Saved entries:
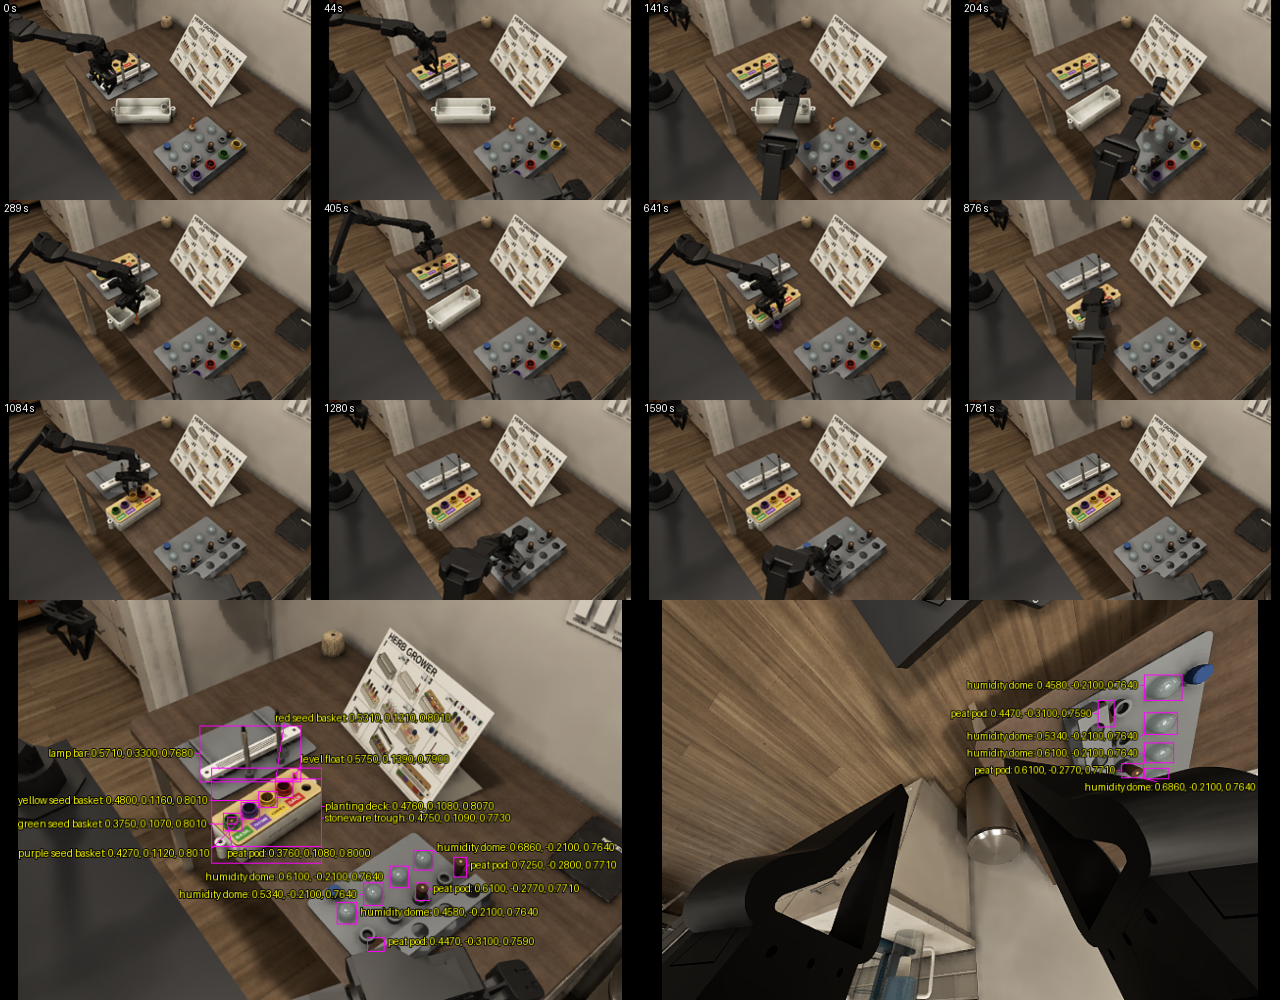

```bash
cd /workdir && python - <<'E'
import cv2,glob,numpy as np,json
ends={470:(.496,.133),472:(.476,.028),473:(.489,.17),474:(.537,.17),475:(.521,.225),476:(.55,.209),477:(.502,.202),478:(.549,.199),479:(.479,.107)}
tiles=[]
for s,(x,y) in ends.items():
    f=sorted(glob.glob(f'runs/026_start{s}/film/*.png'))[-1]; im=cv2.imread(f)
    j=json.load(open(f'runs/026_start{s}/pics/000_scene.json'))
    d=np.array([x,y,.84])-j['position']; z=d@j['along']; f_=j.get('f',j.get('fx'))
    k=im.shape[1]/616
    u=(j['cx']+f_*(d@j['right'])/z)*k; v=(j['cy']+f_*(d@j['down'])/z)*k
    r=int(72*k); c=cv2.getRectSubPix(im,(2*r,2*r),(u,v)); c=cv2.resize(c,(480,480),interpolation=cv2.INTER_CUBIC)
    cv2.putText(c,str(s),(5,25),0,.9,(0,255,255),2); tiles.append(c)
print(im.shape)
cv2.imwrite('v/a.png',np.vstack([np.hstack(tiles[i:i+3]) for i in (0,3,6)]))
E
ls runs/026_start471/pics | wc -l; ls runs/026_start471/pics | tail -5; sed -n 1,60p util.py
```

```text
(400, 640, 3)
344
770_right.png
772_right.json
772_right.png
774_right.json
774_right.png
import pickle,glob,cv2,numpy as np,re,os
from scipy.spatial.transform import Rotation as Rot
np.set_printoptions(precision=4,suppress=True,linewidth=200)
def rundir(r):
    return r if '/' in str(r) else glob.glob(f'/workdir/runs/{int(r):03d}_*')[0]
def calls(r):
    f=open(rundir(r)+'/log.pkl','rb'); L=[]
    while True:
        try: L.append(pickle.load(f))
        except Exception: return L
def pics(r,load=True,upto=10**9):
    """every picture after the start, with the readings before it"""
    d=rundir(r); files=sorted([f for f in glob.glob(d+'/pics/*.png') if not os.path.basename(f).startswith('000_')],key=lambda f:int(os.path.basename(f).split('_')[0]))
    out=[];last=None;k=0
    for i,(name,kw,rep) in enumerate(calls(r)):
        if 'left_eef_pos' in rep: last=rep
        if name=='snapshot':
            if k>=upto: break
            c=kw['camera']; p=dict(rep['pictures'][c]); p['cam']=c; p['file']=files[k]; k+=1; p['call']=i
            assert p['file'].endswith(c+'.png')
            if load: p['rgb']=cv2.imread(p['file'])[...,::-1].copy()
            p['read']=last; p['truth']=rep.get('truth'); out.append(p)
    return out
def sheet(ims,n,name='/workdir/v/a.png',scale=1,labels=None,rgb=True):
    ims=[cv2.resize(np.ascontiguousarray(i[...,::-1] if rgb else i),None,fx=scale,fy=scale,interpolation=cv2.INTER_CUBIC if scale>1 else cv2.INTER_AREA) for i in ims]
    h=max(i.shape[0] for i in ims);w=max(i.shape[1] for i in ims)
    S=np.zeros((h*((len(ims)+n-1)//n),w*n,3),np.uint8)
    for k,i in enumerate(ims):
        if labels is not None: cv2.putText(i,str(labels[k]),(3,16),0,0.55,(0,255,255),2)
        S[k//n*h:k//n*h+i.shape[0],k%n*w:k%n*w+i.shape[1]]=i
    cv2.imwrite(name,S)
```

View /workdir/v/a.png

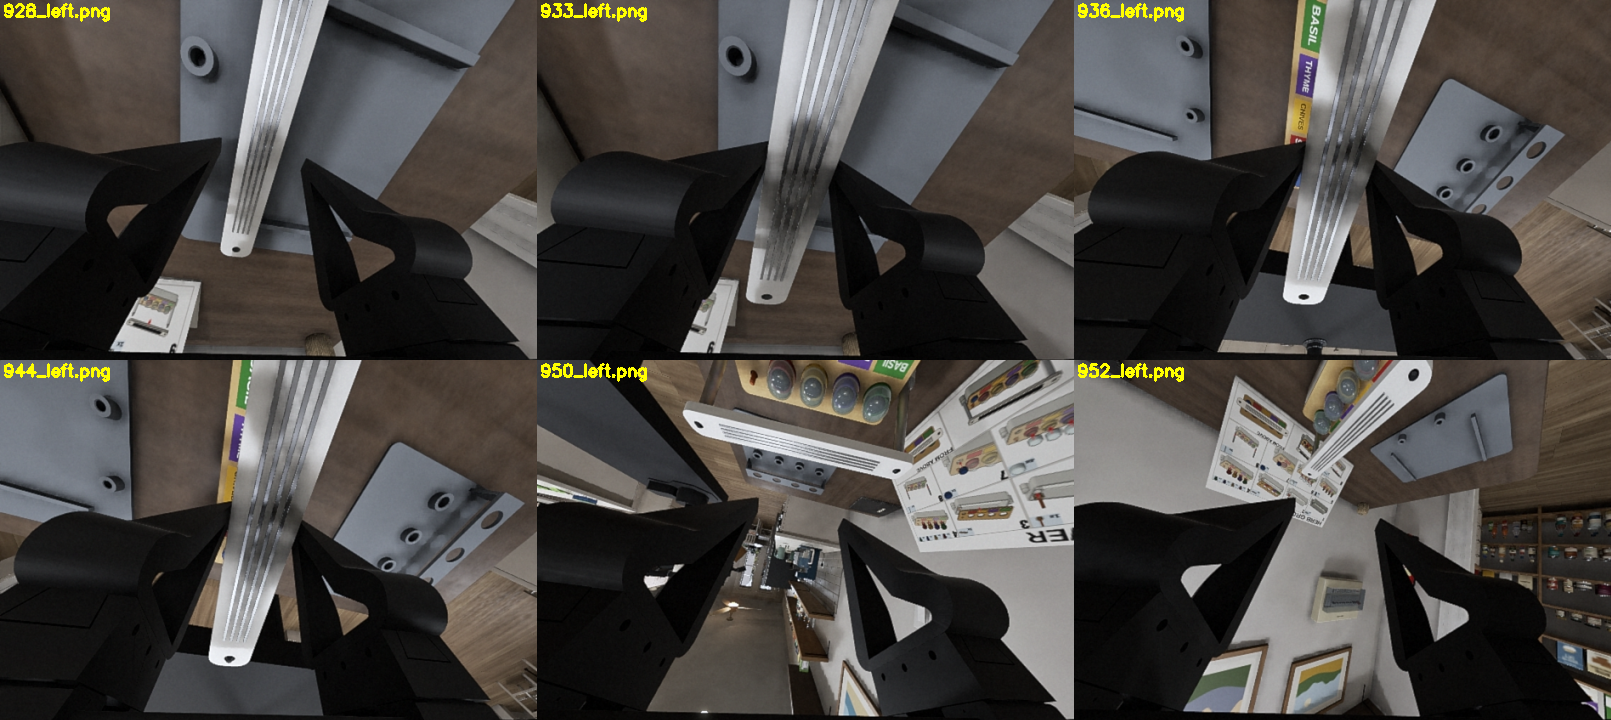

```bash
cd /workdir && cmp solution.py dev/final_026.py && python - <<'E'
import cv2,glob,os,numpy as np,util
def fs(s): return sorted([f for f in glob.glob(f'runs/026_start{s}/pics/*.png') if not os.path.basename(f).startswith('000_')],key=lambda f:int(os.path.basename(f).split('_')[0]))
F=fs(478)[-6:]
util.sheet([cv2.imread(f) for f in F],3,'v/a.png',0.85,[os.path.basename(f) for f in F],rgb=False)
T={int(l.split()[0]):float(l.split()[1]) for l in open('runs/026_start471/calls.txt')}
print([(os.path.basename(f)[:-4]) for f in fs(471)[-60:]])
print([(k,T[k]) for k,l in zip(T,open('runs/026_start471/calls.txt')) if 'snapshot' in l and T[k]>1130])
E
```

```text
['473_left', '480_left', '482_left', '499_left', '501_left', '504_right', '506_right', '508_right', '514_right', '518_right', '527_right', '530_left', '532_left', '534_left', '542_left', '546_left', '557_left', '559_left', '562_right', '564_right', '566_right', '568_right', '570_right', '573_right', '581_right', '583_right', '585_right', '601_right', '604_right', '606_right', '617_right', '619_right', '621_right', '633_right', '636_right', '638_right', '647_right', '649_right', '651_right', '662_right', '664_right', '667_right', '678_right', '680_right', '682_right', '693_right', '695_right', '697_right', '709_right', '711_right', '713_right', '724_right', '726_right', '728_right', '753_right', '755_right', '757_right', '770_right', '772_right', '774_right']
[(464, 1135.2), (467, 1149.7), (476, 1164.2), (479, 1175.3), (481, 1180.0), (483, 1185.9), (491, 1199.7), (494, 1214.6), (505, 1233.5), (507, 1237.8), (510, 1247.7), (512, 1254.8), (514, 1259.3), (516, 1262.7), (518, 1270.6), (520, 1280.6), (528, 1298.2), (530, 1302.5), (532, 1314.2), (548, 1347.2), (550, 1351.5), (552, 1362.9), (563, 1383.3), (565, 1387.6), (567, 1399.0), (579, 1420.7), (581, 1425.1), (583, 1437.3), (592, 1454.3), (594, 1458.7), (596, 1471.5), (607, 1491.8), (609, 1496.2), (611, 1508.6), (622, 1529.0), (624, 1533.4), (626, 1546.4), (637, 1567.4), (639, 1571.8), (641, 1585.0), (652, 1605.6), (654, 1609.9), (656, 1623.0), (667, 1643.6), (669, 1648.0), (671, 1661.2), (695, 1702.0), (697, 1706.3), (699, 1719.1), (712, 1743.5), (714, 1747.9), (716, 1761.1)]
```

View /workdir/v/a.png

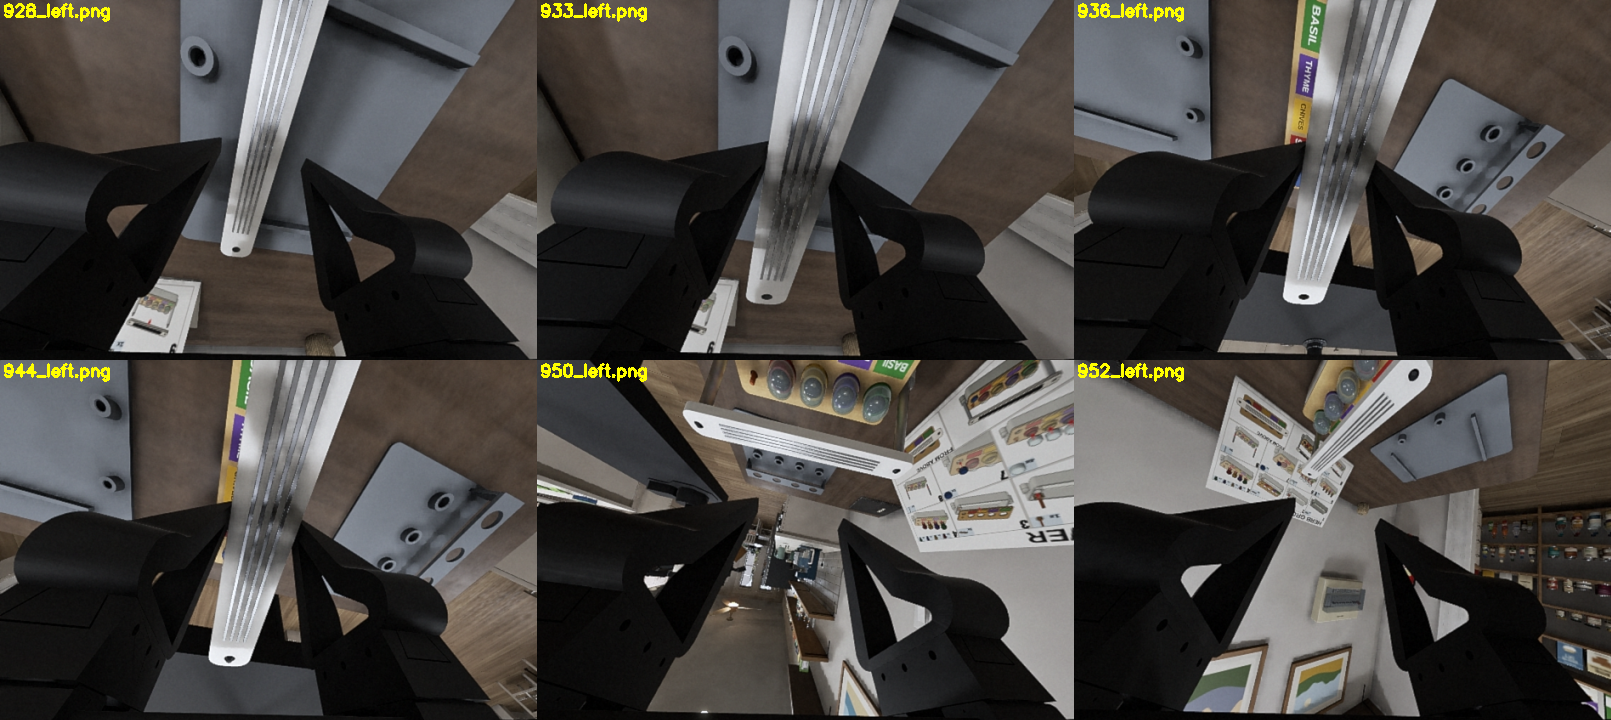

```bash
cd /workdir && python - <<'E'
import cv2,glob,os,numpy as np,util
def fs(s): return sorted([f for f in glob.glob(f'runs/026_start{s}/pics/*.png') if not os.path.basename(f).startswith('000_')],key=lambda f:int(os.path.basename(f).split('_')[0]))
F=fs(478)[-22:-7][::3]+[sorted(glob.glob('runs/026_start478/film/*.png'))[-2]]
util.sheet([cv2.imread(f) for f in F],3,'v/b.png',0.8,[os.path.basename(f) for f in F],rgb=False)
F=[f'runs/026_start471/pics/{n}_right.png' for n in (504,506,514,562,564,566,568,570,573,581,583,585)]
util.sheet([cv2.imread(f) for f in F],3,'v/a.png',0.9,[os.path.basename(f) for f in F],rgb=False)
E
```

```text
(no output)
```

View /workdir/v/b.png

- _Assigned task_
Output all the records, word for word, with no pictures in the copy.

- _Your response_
```bash
cd /workdir && python - <<'E'
import cv2,glob,numpy as np,json
ends={470:(.496,.133),472:(.476,.028),473:(.489,.17),474:(.537,.17),475:(.521,.225),476:(.55,.209),477:(.502,.202),478:(.549,.199),479:(.479,.107)}
tiles=[]
for s,(x,y) in ends.items():
    f=sorted(glob.glob(f'runs/026_start{s}/film/*.png'))[-1]; im=cv2.imread(f)
    j=json.load(open(f'runs/026_start{s}/pics/000_scene.json'))
    d=np.array([x,y,.84])-j['position']; z=d@j['along']; f_=j.get('f',j.get('fx'))
    k=im.shape[1]/616
    u=(j['cx']+f_*(d@j['right'])/z)*k; v=(j['cy']+f_*(d@j['down'])/z)*k
    r=int(72*k); c=cv2.getRectSubPix(im,(2*r,2*r),(u,v)); c=cv2.resize(c,(480,480),interpolation=cv2.INTER_CUBIC)
    cv2.putText(c,str(s),(5,25),0,.9,(0,255,255),2); tiles.append(c)
print(im.shape)
cv2.imwrite('v/a.png',np.vstack([np.hstack(tiles[i:i+3]) for i in (0,3,6)]))
E
ls runs/026_start471/pics | wc -l; ls runs/026_start471/pics | tail -5; sed -n 1,60p util.py
```

```text
(400, 640, 3)
344
770_right.png
772_right.json
772_right.png
774_right.json
774_right.png
import pickle,glob,cv2,numpy as np,re,os
from scipy.spatial.transform import Rotation as Rot
np.set_printoptions(precision=4,suppress=True,linewidth=200)
def rundir(r):
    return r if '/' in str(r) else glob.glob(f'/workdir/runs/{int(r):03d}_*')[0]
def calls(r):
    f=open(rundir(r)+'/log.pkl','rb'); L=[]
    while True:
        try: L.append(pickle.load(f))
        except Exception: return L
def pics(r,load=True,upto=10**9):
    """every picture after the start, with the readings before it"""
    d=rundir(r); files=sorted([f for f in glob.glob(d+'/pics/*.png') if not os.path.basename(f).startswith('000_')],key=lambda f:int(os.path.basename(f).split('_')[0]))
    out=[];last=None;k=0
    for i,(name,kw,rep) in enumerate(calls(r)):
        if 'left_eef_pos' in rep: last=rep
        if name=='snapshot':
            if k>=upto: break
            c=kw['camera']; p=dict(rep['pictures'][c]); p['cam']=c; p['file']=files[k]; k+=1; p['call']=i
            assert p['file'].endswith(c+'.png')
            if load: p['rgb']=cv2.imread(p['file'])[...,::-1].copy()
            p['read']=last; p['truth']=rep.get('truth'); out.append(p)
    return out
def sheet(ims,n,name='/workdir/v/a.png',scale=1,labels=None,rgb=True):
    ims=[cv2.resize(np.ascontiguousarray(i[...,::-1] if rgb else i),None,fx=scale,fy=scale,interpolation=cv2.INTER_CUBIC if scale>1 else cv2.INTER_AREA) for i in ims]
    h=max(i.shape[0] for i in ims);w=max(i.shape[1] for i in ims)
    S=np.zeros((h*((len(ims)+n-1)//n),w*n,3),np.uint8)
    for k,i in enumerate(ims):
        if labels is not None: cv2.putText(i,str(labels[k]),(3,16),0,0.55,(0,255,255),2)
        S[k//n*h:k//n*h+i.shape[0],k%n*w:k%n*w+i.shape[1]]=i
    cv2.imwrite(name,S)
```

View /workdir/v/a.png


```bash
cd /workdir && cmp solution.py dev/final_026.py && python - <<'E'
import cv2,glob,os,numpy as np,util
def fs(s): return sorted([f for f in glob.glob(f'runs/026_start{s}/pics/*.png') if not os.path.basename(f).startswith('000_')],key=lambda f:int(os.path.basename(f).split('_')[0]))
F=fs(478)[-6:]
util.sheet([cv2.imread(f) for f in F],3,'v/a.png',0.85,[os.path.basename(f) for f in F],rgb=False)
T={int(l.split()[0]):float(l.split()[1]) for l in open('runs/026_start471/calls.txt')}
print([(os.path.basename(f)[:-4]) for f in fs(471)[-60:]])
print([(k,T[k]) for k,l in zip(T,open('runs/026_start471/calls.txt')) if 'snapshot' in l and T[k]>1130])
E
```

```text
['473_left', '480_left', '482_left', '499_left', '501_left', '504_right', '506_right', '508_right', '514_right', '518_right', '527_right', '530_left', '532_left', '534_left', '542_left', '546_left', '557_left', '559_left', '562_right', '564_right', '566_right', '568_right', '570_right', '573_right', '581_right', '583_right', '585_right', '601_right', '604_right', '606_right', '617_right', '619_right', '621_right', '633_right', '636_right', '638_right', '647_right', '649_right', '651_right', '662_right', '664_right', '667_right', '678_right', '680_right', '682_right', '693_right', '695_right', '697_right', '709_right', '711_right', '713_right', '724_right', '726_right', '728_right', '753_right', '755_right', '757_right', '770_right', '772_right', '774_right']
[(464, 1135.2), (467, 1149.7), (476, 1164.2), (479, 1175.3), (481, 1180.0), (483, 1185.9), (491, 1199.7), (494, 1214.6), (505, 1233.5), (507, 1237.8), (510, 1247.7), (512, 1254.8), (514, 1259.3), (516, 1262.7), (518, 1270.6), (520, 1280.6), (528, 1298.2), (530, 1302.5), (532, 1314.2), (548, 1347.2), (550, 1351.5), (552, 1362.9), (563, 1383.3), (565, 1387.6), (567, 1399.0), (579, 1420.7), (581, 1425.1), (583, 1437.3), (592, 1454.3), (594, 1458.7), (596, 1471.5), (607, 1491.8), (609, 1496.2), (611, 1508.6), (622, 1529.0), (624, 1533.4), (626, 1546.4), (637, 1567.4), (639, 1571.8), (641, 1585.0), (652, 1605.6), (654, 1609.9), (656, 1623.0), (667, 1643.6), (669, 1648.0), (671, 1661.2), (695, 1702.0), (697, 1706.3), (699, 1719.1), (712, 1743.5), (714, 1747.9), (716, 1761.1)]
```

View /workdir/v/a.png


```bash
cd /workdir && python - <<'E'
import cv2,glob,os,numpy as np,util
def fs(s): return sorted([f for f in glob.glob(f'runs/026_start{s}/pics/*.png') if not os.path.basename(f).startswith('000_')],key=lambda f:int(os.path.basename(f).split('_')[0]))
F=fs(478)[-22:-7][::3]+[sorted(glob.glob('runs/026_start478/film/*.png'))[-2]]
util.sheet([cv2.imread(f) for f in F],3,'v/b.png',0.8,[os.path.basename(f) for f in F],rgb=False)
F=[f'runs/026_start471/pics/{n}_right.png' for n in (504,506,514,562,564,566,568,570,573,581,583,585)]
util.sheet([cv2.imread(f) for f in F],3,'v/a.png',0.9,[os.path.basename(f) for f in F],rgb=False)
E
```

```text
(no output)
```

View /workdir/v/b.png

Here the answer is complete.